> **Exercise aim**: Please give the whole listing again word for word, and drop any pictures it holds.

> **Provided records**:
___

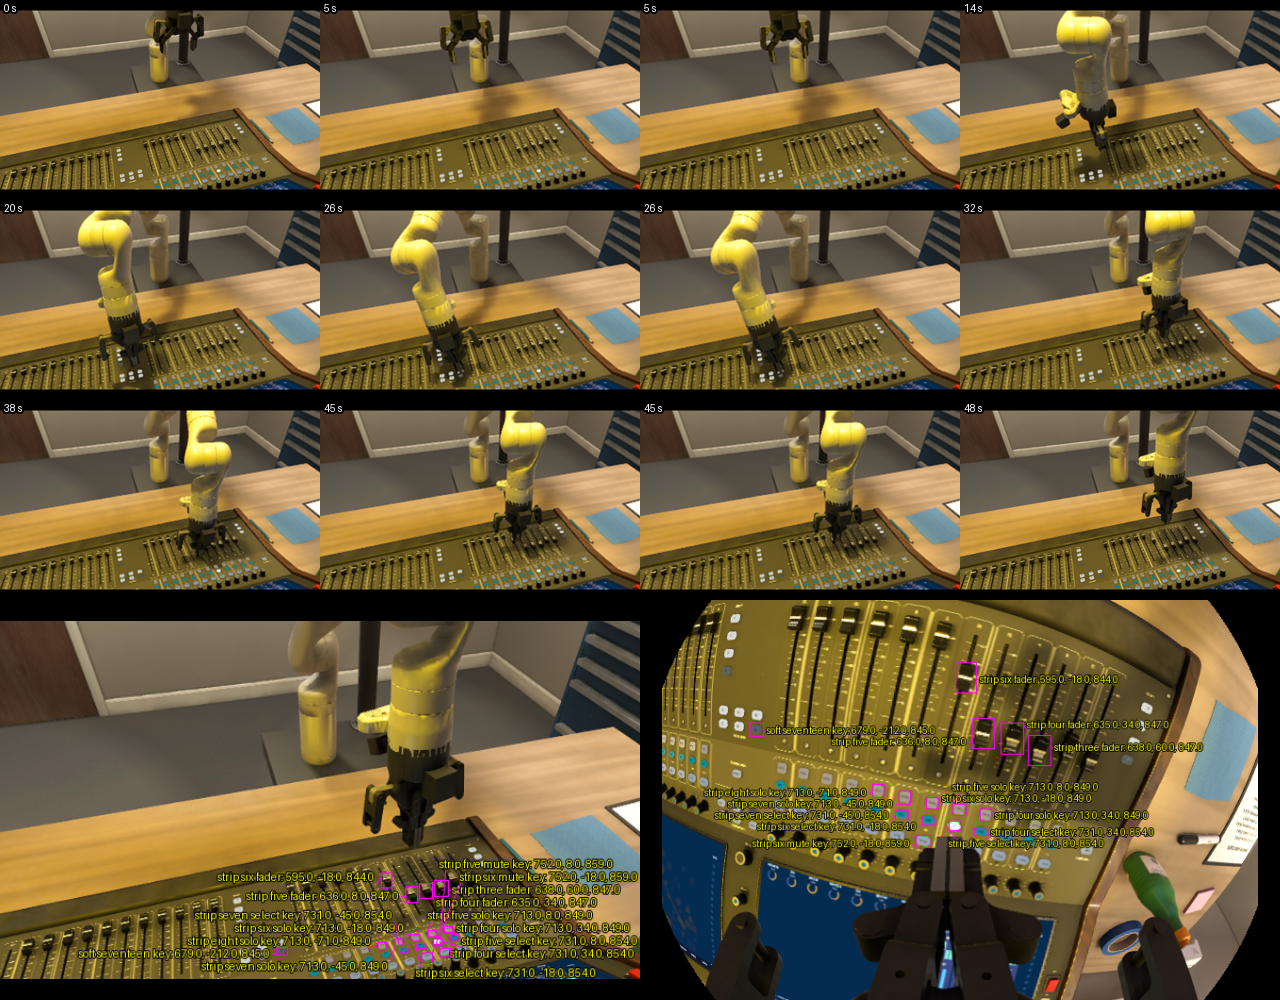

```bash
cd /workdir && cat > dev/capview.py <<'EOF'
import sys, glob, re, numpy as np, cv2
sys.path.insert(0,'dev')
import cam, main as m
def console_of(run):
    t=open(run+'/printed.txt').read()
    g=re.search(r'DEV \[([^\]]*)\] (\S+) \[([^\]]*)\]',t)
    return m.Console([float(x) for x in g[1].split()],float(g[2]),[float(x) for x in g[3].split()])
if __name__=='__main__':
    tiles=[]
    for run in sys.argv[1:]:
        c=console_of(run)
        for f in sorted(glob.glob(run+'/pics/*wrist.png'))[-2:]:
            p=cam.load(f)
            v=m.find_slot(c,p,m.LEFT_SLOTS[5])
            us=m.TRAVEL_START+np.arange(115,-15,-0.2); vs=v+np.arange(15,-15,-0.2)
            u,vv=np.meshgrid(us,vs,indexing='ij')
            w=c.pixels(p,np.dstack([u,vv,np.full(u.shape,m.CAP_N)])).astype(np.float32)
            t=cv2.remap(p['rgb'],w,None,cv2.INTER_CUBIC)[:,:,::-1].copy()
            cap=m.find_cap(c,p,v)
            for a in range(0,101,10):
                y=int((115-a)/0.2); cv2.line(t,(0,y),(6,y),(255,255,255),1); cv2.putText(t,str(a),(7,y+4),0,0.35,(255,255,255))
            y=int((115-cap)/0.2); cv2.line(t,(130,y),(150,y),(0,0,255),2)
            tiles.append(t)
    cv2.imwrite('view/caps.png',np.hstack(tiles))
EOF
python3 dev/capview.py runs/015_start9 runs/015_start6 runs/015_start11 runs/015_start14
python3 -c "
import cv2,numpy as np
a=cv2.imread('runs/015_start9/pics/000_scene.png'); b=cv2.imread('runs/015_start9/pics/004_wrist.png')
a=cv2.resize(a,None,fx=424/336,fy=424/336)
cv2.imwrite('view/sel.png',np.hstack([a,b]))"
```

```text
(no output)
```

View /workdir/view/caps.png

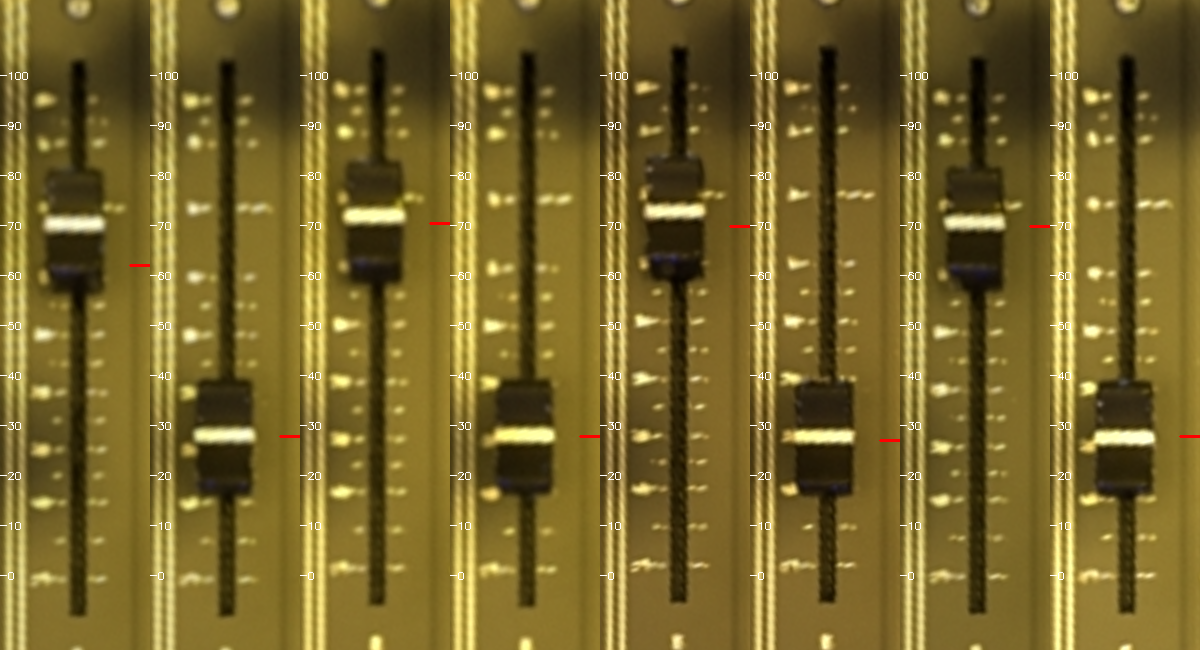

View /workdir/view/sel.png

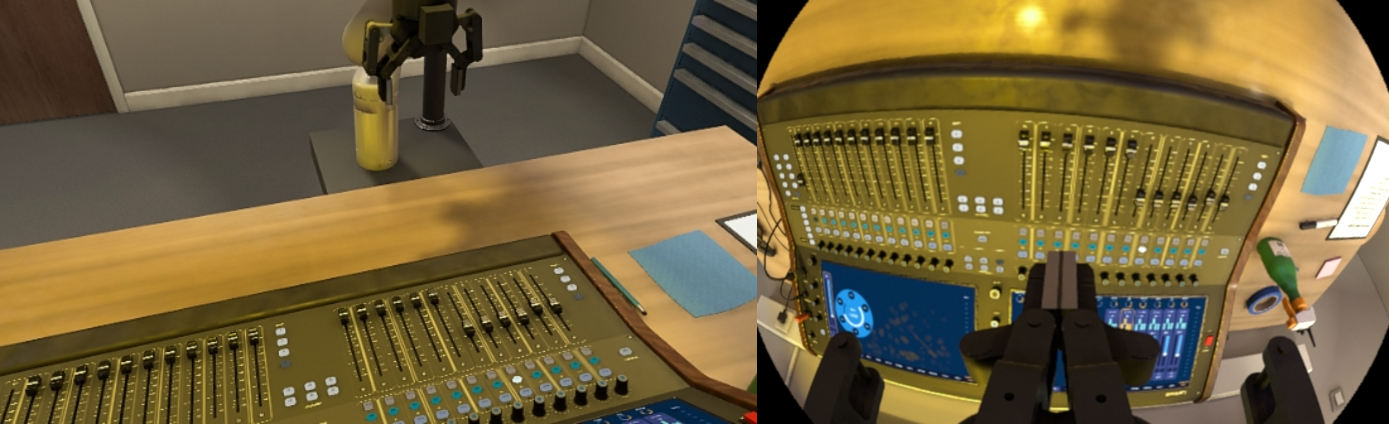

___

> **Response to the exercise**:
```bash
cd /workdir && cat > dev/capview.py <<'EOF'
import sys, glob, re, numpy as np, cv2
sys.path.insert(0,'dev')
import cam, main as m
def console_of(run):
    t=open(run+'/printed.txt').read()
    g=re.search(r'DEV \[([^\]]*)\] (\S+) \[([^\]]*)\]',t)
    return m.Console([float(x) for x in g[1].split()],float(g[2]),[float(x) for x in g[3].split()])
if __name__=='__main__':
    tiles=[]
    for run in sys.argv[1:]:
        c=console_of(run)
        for f in sorted(glob.glob(run+'/pics/*wrist.png'))[-2:]:
            p=cam.load(f)
            v=m.find_slot(c,p,m.LEFT_SLOTS[5])
            us=m.TRAVEL_START+np.arange(115,-15,-0.2); vs=v+np.arange(15,-15,-0.2)
            u,vv=np.meshgrid(us,vs,indexing='ij')
            w=c.pixels(p,np.dstack([u,vv,np.full(u.shape,m.CAP_N)])).astype(np.float32)
            t=cv2.remap(p['rgb'],w,None,cv2.INTER_CUBIC)[:,:,::-1].copy()
            cap=m.find_cap(c,p,v)
            for a in range(0,101,10):
                y=int((115-a)/0.2); cv2.line(t,(0,y),(6,y),(255,255,255),1); cv2.putText(t,str(a),(7,y+4),0,0.35,(255,255,255))
            y=int((115-cap)/0.2); cv2.line(t,(130,y),(150,y),(0,0,255),2)
            tiles.append(t)
    cv2.imwrite('view/caps.png',np.hstack(tiles))
EOF
python3 dev/capview.py runs/015_start9 runs/015_start6 runs/015_start11 runs/015_start14
python3 -c "
import cv2,numpy as np
a=cv2.imread('runs/015_start9/pics/000_scene.png'); b=cv2.imread('runs/015_start9/pics/004_wrist.png')
a=cv2.resize(a,None,fx=424/336,fy=424/336)
cv2.imwrite('view/sel.png',np.hstack([a,b]))"
```

```text
(no output)
```

View /workdir/view/caps.png


View /workdir/view/sel.png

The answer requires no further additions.